More about I was, I am, I will be

Sr. Contributor

Chanel Miller’s 75-foot healing mural is what we all need during (and after) the COVID-19 pandemic. 

Miller grew up in Palo Alto and regularly visited the Asian Art Museum in San Francisco as a child. This piece is her first commissioned work for a museum exhibition and is fittingly in a place she considers home. 

I was, I am, I will be is the inaugural work for the Asian Art Museum’s Wilbur Gallery. The museum curator said it became a “source of warmth” for the residents of the city. The piece is incredibly large and easily viewed from the street outside the museum. So you could still walk up and appreciate the art from a distance while the world was in quarantine. 

Originally, Miller had sketched out a scene of a small figure surrounded by large aggressive creatures trying to overtake them, but the figure stands strong - the concept being, “You are bigger than what hurt you." When she found out the space she was offered was ginormous, she changed it. The San Francisco Public Library (coincidentally a direct neighbor of the Asian Art Museum) plans to display her preliminary sketches. Miller's memoir Know My Name about the Stanford sexual assault case from 2016 and her powerful victim statement that went viral was chosen as the Library’s “One City One Book” 2021.

In Miller's memoir, she discusses how healing is cyclical, and this mural embodies how she views the healing process, with empty space in the title I was, I am, I will be to be filled in by the viewer with their own words. Her intent was to keep the mural simple and easily visible by people walking by, so that no matter from which direction they came, the message wouldn’t change. 

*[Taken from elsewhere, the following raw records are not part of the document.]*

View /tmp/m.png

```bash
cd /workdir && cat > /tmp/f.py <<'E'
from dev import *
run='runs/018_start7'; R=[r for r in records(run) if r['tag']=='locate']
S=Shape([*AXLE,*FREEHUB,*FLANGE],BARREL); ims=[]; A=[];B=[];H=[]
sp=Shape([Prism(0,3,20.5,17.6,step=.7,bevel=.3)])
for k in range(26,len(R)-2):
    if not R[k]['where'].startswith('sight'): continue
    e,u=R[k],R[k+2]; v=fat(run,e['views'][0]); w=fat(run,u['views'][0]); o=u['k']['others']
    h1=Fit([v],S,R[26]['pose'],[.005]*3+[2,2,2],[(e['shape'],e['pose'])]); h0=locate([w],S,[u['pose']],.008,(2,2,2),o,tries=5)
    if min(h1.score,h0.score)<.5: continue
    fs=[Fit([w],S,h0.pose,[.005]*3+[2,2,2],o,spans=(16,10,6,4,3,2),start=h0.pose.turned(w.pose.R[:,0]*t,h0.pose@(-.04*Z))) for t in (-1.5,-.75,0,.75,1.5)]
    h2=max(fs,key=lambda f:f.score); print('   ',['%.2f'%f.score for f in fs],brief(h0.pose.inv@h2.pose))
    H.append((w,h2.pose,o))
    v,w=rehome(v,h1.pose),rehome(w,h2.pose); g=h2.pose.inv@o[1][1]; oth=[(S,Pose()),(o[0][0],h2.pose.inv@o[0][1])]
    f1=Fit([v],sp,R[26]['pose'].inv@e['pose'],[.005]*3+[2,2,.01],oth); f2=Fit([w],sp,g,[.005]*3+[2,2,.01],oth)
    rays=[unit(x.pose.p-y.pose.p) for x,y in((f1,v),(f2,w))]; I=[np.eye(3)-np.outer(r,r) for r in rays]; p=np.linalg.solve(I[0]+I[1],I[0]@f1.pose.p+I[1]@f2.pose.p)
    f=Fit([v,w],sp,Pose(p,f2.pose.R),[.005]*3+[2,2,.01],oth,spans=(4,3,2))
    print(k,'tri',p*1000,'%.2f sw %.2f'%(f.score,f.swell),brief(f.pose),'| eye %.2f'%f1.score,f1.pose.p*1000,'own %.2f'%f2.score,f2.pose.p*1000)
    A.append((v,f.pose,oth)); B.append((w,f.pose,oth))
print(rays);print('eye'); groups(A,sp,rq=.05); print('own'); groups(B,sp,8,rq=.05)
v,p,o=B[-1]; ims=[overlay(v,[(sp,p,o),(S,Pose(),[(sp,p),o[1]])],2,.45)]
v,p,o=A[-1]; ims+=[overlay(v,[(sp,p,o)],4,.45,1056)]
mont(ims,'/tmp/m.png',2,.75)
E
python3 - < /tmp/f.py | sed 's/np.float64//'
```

Miller grew up drawing on the walls of her home or inking on white mat boards from the Frame-O-Rama where her mother worked. In her animated short I am with you she draws characters on walls who come to life to illustrate her story. This short is what caught the attention of the museum curator and so the original idea was for Miller to draw the piece directly on the wall of the museum. But the pandemic happened, and there were travel restrictions, safety concerns, etc. So instead it was installed as three panels of vinyl.